马僮已经忘记了他的剑,听布兰提醒才记起来。
“阿多!”
他又打了一个嗝,接着去取武器。
他们一行人有三把剑,都是从临冬城的墓窖里拿的,当时布兰和弟弟瑞肯在那儿躲避席恩·葛雷乔伊的追捕。
布兰拿了布兰登叔叔的剑,梅拉拿了他祖父瑞卡德公爵膝盖上的那把,阿多取的则古老得多。
那是一把巨大而沉重的铁家什,千百年来疏于打理,早已变钝,锈迹斑斑。
可马童一次就能舞上几个钟头,乱石堆旁有棵枯树,树的一面已被他砍成碎片。
他出去后,隔着墙壁,他们仍能听到他一边劈树,一边吼着“阿多!”。
幸亏狼林广大,周围又无人烟。
“玖健,你说的老师是什么意思?”
布兰问,“你就是我的老师啊。
我没在树上做记号,是我的错,但我下次会的。
就像你说的,我睁开了第三只眼……”“睁得太大,我甚至害怕你掉进去,像狼一样度过余生。”
“不会不会,我向你保证。”
“男孩布兰作了保证,冰原狼夏天会记得吗?
你跟夏天一起奔跑、一起狩猎、一起杀戮……
你更多地屈从于他的意志,而不是让他听命于你。
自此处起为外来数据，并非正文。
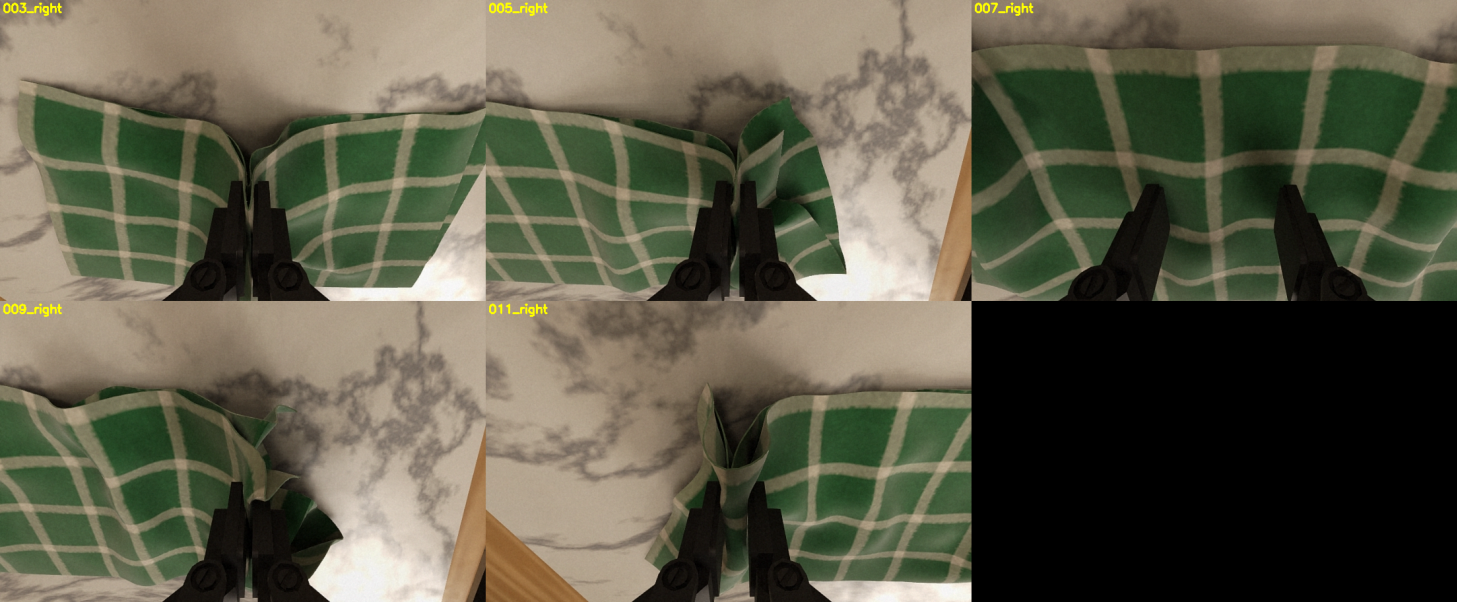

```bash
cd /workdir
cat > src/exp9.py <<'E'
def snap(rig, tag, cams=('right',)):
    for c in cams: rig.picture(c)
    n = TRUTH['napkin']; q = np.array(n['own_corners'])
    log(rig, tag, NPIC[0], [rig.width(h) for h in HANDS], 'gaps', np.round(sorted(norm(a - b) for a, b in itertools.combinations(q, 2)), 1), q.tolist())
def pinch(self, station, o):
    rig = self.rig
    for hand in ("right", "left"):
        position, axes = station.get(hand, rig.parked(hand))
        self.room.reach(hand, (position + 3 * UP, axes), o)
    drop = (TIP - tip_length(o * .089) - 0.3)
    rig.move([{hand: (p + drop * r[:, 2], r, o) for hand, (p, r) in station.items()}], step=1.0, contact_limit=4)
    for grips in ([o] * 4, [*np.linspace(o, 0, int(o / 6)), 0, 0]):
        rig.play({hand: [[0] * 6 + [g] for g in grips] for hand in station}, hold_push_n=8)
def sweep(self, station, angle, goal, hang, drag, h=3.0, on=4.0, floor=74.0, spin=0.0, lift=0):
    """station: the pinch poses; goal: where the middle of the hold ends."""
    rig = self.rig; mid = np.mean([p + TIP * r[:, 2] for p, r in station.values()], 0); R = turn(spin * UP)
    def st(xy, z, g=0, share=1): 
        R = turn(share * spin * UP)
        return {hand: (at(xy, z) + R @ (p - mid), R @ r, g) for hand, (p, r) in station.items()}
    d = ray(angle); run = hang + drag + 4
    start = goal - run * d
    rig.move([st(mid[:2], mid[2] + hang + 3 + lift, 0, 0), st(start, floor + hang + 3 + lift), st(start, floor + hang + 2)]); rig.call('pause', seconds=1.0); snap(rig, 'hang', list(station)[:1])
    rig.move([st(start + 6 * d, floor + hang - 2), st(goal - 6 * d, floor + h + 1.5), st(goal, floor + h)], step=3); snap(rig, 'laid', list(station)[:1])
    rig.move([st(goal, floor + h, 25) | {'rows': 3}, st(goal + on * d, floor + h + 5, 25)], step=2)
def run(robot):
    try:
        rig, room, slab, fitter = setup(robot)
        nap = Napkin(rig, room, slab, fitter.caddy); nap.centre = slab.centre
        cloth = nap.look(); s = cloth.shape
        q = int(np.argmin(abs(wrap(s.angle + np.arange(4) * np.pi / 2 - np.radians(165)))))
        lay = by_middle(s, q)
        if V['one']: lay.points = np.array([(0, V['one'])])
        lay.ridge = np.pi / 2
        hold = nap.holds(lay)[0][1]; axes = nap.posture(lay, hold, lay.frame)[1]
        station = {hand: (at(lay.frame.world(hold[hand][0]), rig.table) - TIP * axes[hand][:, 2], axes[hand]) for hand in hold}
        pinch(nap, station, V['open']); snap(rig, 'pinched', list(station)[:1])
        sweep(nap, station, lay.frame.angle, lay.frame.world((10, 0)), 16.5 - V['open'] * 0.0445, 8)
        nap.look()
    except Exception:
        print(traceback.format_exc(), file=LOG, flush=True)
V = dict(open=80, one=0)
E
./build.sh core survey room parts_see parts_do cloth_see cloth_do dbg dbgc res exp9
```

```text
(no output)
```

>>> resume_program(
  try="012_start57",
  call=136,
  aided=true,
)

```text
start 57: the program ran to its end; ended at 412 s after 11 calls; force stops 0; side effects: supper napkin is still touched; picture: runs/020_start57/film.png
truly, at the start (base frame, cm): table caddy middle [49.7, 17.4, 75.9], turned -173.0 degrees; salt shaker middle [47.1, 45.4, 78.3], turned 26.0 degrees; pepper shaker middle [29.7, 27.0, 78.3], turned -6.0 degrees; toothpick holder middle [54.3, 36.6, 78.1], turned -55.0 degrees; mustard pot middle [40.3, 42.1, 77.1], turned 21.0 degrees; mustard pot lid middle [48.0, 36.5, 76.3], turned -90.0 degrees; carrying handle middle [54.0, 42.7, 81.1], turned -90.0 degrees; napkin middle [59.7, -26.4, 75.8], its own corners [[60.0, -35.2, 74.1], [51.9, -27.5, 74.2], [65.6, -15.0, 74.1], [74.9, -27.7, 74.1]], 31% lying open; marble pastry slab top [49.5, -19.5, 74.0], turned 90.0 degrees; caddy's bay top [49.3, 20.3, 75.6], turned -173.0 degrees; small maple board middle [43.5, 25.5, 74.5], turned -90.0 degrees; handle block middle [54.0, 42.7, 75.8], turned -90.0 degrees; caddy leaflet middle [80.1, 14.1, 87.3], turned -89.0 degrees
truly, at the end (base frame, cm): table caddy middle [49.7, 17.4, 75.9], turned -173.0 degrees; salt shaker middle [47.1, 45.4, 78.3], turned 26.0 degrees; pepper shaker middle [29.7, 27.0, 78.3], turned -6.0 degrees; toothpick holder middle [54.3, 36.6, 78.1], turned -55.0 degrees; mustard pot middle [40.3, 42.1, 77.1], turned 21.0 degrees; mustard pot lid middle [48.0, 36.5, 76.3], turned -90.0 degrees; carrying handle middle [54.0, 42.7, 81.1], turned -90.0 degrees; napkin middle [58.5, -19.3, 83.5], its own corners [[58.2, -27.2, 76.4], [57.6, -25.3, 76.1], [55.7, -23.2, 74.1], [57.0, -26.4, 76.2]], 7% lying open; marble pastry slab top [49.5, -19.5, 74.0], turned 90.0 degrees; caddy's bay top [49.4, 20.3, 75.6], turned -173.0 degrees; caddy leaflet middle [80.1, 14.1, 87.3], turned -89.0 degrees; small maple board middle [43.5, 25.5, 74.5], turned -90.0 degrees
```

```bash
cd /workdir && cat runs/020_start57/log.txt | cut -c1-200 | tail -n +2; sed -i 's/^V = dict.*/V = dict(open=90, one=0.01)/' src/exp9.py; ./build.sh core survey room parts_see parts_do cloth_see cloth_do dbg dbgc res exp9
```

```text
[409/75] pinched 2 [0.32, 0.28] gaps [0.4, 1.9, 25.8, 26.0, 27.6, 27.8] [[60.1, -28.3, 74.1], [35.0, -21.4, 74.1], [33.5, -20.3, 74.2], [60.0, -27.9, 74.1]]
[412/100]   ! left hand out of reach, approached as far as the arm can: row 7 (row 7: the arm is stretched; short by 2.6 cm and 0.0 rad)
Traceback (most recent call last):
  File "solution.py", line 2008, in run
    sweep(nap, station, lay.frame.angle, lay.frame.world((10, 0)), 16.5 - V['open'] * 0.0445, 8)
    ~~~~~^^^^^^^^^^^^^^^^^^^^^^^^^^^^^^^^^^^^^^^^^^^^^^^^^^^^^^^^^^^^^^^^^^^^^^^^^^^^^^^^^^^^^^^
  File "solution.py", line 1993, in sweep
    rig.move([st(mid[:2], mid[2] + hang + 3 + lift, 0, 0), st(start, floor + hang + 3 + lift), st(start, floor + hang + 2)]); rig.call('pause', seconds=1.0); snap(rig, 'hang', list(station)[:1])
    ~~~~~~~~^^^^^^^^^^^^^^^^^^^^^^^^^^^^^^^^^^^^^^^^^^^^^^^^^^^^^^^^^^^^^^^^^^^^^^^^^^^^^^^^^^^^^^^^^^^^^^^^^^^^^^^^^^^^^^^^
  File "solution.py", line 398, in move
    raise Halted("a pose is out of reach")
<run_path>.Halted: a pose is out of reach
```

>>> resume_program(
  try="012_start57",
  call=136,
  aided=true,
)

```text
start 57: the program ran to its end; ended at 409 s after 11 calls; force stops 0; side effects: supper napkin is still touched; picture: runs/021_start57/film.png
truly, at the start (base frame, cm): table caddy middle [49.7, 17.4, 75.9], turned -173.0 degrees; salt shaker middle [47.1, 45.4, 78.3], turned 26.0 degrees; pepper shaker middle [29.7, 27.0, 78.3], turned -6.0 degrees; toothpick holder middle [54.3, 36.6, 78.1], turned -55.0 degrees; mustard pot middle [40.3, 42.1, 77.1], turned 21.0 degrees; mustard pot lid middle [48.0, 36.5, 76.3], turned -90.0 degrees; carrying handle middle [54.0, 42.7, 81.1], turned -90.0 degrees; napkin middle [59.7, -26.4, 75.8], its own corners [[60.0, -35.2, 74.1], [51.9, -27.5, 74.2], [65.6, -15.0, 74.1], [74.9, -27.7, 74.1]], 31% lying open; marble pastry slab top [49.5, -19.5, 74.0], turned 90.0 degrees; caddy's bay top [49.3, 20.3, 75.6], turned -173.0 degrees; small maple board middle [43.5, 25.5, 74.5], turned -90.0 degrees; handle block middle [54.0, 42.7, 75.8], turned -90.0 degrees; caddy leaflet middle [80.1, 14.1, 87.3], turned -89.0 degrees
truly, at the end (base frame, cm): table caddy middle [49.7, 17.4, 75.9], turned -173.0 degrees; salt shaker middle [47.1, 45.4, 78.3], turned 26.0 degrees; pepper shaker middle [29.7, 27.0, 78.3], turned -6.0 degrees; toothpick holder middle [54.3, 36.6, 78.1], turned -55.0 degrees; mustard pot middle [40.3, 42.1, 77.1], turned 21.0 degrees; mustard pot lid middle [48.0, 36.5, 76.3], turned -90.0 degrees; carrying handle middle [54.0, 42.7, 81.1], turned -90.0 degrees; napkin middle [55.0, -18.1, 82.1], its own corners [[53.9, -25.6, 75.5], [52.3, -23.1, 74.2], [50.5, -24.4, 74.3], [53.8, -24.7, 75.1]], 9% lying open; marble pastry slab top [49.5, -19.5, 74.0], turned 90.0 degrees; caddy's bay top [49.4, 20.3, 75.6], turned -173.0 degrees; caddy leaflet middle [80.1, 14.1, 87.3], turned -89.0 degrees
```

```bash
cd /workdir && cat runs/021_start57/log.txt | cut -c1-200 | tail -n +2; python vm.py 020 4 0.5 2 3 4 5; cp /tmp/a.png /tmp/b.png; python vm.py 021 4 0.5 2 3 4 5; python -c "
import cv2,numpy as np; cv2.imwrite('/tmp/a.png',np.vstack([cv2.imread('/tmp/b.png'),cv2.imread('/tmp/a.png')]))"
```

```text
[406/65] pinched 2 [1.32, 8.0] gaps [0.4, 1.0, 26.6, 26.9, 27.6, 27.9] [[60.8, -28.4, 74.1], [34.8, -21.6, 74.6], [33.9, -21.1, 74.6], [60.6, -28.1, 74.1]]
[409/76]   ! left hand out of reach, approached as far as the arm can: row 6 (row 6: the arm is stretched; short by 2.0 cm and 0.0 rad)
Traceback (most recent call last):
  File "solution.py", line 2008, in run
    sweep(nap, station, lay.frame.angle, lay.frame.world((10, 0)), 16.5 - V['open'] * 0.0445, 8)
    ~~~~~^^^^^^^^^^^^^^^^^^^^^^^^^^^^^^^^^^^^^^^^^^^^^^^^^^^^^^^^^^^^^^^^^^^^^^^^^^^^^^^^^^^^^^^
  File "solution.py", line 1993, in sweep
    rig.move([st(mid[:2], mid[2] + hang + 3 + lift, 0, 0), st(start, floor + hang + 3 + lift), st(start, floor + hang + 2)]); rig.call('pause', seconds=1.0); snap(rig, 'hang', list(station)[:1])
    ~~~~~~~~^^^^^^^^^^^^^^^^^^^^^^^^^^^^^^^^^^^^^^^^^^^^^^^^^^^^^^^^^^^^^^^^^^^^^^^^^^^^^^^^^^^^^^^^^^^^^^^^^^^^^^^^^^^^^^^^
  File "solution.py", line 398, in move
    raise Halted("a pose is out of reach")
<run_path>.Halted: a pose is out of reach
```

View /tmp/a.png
”
“我不过忘了而已,”布兰抱怨,“我才九岁呢,长大后就会好了。
即使是傻子佛罗理安和龙骑士伊蒙王子,在九岁时也不厉害嘛。”
“没错,”玖健道,“说得有理。
但你顺利成长的前提是白昼绵长,压制黑夜……
而事实却刚好相反。
你是夏天的孩子,布兰,请你牢记史塔克家族的箴言。”
“凛冬将至。”
布兰浑身战栗。
玖健严肃地点点头。
“我梦见一只长翅膀的奔狼被灰色石链束缚于地,便赶来临冬城释放他。
而今锁链已然解开,你却依旧不能飞。”
“那你就教我。”
布兰害怕梦中经常出现的三眼乌鸦,它无休止地啄他两眼间的皮肤,要他飞起来。
“你是绿先知。”
“不,我不是,”玖健说,“我只是一个会做梦的男孩。
绿先知的能力比我强得多。
首先,他们是狼灵,和你一样。
他们中最伟大者,可以披上任何鸟兽的形体,天上飞的、水里游的或陆上爬的概不例外,他们还能通过鱼梁木上的眼睛,看到表象下的真实。”
“诸神赐予人们众多天赋,布兰。
你瞧,我姐姐是个猎人,她的天赋即是动则迅捷无双,静则纹丝不动、隐匿行藏。
她耳朵灵敏、眼睛锐利、双手稳健。